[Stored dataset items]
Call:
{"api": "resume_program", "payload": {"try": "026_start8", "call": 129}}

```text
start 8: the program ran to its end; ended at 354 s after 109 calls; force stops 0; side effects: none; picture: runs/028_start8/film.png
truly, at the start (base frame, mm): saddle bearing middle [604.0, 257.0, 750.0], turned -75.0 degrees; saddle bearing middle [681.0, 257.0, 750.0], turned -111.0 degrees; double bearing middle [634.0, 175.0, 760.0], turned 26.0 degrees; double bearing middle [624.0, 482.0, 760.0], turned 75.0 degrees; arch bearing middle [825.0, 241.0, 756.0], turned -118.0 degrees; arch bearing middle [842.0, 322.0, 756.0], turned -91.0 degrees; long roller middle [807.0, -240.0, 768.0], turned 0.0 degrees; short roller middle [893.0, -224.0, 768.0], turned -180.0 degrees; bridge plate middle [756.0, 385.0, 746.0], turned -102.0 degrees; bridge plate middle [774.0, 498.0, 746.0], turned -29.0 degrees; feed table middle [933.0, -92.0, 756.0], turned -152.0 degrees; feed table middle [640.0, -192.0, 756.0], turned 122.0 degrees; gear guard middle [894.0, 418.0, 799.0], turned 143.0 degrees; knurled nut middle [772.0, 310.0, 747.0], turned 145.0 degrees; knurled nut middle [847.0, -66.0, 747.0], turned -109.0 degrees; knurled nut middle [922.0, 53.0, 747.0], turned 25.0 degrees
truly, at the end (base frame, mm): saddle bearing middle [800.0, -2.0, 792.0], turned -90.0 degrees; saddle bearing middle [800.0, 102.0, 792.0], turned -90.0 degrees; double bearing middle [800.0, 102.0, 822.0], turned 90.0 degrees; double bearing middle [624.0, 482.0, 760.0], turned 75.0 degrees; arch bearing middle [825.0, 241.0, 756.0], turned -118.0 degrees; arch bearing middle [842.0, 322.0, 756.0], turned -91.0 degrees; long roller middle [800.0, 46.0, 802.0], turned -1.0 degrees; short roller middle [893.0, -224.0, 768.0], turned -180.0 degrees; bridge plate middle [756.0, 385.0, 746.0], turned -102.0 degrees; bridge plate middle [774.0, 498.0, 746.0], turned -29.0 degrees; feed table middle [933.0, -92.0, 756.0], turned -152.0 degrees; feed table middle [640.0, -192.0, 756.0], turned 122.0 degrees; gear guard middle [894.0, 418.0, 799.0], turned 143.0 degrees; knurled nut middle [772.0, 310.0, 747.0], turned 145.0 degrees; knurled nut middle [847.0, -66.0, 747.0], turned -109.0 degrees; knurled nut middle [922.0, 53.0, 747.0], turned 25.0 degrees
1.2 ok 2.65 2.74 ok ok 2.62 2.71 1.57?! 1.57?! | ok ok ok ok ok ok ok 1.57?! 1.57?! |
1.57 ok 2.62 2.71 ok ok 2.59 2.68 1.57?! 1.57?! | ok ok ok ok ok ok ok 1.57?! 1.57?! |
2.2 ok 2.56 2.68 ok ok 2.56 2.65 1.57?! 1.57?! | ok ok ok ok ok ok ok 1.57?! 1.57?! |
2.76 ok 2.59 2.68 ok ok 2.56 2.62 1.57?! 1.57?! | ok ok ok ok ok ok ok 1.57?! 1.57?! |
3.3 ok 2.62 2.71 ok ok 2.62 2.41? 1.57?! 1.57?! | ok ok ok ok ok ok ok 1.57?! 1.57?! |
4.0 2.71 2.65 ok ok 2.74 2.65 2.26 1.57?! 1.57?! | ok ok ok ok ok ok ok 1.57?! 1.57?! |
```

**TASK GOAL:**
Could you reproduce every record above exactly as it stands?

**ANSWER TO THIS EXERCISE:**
Call:
{"api": "resume_program", "payload": {"try": "026_start8", "call": 129}}

```text
start 8: the program ran to its end; ended at 354 s after 109 calls; force stops 0; side effects: none; picture: runs/028_start8/film.png
truly, at the start (base frame, mm): saddle bearing middle [604.0, 257.0, 750.0], turned -75.0 degrees; saddle bearing middle [681.0, 257.0, 750.0], turned -111.0 degrees; double bearing middle [634.0, 175.0, 760.0], turned 26.0 degrees; double bearing middle [624.0, 482.0, 760.0], turned 75.0 degrees; arch bearing middle [825.0, 241.0, 756.0], turned -118.0 degrees; arch bearing middle [842.0, 322.0, 756.0], turned -91.0 degrees; long roller middle [807.0, -240.0, 768.0], turned 0.0 degrees; short roller middle [893.0, -224.0, 768.0], turned -180.0 degrees; bridge plate middle [756.0, 385.0, 746.0], turned -102.0 degrees; bridge plate middle [774.0, 498.0, 746.0], turned -29.0 degrees; feed table middle [933.0, -92.0, 756.0], turned -152.0 degrees; feed table middle [640.0, -192.0, 756.0], turned 122.0 degrees; gear guard middle [894.0, 418.0, 799.0], turned 143.0 degrees; knurled nut middle [772.0, 310.0, 747.0], turned 145.0 degrees; knurled nut middle [847.0, -66.0, 747.0], turned -109.0 degrees; knurled nut middle [922.0, 53.0, 747.0], turned 25.0 degrees
truly, at the end (base frame, mm): saddle bearing middle [800.0, -2.0, 792.0], turned -90.0 degrees; saddle bearing middle [800.0, 102.0, 792.0], turned -90.0 degrees; double bearing middle [800.0, 102.0, 822.0], turned 90.0 degrees; double bearing middle [624.0, 482.0, 760.0], turned 75.0 degrees; arch bearing middle [825.0, 241.0, 756.0], turned -118.0 degrees; arch bearing middle [842.0, 322.0, 756.0], turned -91.0 degrees; long roller middle [800.0, 46.0, 802.0], turned -1.0 degrees; short roller middle [893.0, -224.0, 768.0], turned -180.0 degrees; bridge plate middle [756.0, 385.0, 746.0], turned -102.0 degrees; bridge plate middle [774.0, 498.0, 746.0], turned -29.0 degrees; feed table middle [933.0, -92.0, 756.0], turned -152.0 degrees; feed table middle [640.0, -192.0, 756.0], turned 122.0 degrees; gear guard middle [894.0, 418.0, 799.0], turned 143.0 degrees; knurled nut middle [772.0, 310.0, 747.0], turned 145.0 degrees; knurled nut middle [847.0, -66.0, 747.0], turned -109.0 degrees; knurled nut middle [922.0, 53.0, 747.0], turned 25.0 degrees
1.2 ok 2.65 2.74 ok ok 2.62 2.71 1.57?! 1.57?! | ok ok ok ok ok ok ok 1.57?! 1.57?! |
1.57 ok 2.62 2.71 ok ok 2.59 2.68 1.57?! 1.57?! | ok ok ok ok ok ok ok 1.57?! 1.57?! |
2.2 ok 2.56 2.68 ok ok 2.56 2.65 1.57?! 1.57?! | ok ok ok ok ok ok ok 1.57?! 1.57?! |
2.76 ok 2.59 2.68 ok ok 2.56 2.62 1.57?! 1.57?! | ok ok ok ok ok ok ok 1.57?! 1.57?! |
3.3 ok 2.62 2.71 ok ok 2.62 2.41? 1.57?! 1.57?! | ok ok ok ok ok ok ok 1.57?! 1.57?! |
4.0 2.71 2.65 ok ok 2.74 2.65 2.26 1.57?! 1.57?! | ok ok ok ok ok ok ok 1.57?! 1.57?! |
```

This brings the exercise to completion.